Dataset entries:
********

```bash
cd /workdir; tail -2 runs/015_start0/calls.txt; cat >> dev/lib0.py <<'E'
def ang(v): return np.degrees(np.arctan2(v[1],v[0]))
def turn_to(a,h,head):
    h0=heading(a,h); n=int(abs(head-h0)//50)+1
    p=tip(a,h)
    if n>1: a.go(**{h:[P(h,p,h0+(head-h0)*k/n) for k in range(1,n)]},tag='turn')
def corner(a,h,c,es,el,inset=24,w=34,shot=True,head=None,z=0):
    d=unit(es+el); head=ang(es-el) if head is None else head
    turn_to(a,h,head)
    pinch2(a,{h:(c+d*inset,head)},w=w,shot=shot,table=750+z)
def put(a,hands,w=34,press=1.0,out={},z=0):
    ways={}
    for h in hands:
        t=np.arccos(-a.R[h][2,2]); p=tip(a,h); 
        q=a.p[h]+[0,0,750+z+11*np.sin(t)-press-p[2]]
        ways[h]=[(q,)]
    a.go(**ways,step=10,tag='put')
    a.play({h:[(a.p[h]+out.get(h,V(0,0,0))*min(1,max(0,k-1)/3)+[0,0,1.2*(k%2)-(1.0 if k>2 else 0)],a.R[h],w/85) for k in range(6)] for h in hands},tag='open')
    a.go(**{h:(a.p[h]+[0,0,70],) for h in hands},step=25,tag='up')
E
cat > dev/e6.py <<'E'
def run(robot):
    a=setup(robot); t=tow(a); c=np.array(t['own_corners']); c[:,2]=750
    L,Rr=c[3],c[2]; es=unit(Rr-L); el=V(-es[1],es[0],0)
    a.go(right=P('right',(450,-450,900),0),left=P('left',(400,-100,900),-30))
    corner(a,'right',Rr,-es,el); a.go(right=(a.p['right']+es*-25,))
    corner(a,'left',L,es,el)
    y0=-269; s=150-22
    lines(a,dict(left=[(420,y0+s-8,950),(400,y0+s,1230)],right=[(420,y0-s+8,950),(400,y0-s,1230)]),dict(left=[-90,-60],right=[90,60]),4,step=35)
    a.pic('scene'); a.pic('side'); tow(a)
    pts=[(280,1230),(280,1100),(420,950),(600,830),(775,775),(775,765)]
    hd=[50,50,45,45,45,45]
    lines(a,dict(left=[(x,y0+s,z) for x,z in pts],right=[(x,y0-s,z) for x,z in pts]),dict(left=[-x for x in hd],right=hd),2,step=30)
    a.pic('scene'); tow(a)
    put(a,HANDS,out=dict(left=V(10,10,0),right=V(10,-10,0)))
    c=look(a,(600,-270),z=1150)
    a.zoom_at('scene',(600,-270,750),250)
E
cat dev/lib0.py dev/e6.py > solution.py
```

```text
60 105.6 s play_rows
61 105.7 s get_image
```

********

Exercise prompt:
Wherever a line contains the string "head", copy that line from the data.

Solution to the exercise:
def turn_to(a,h,head):
    h0=heading(a,h); n=int(abs(head-h0)//50)+1
    if n>1: a.go(**{h:[P(h,p,h0+(head-h0)*k/n) for k in range(1,n)]},tag='turn')
def corner(a,h,c,es,el,inset=24,w=34,shot=True,head=None,z=0):
    d=unit(es+el); head=ang(es-el) if head is None else head
    turn_to(a,h,head)
    pinch2(a,{h:(c+d*inset,head)},w=w,shot=shot,table=750+z)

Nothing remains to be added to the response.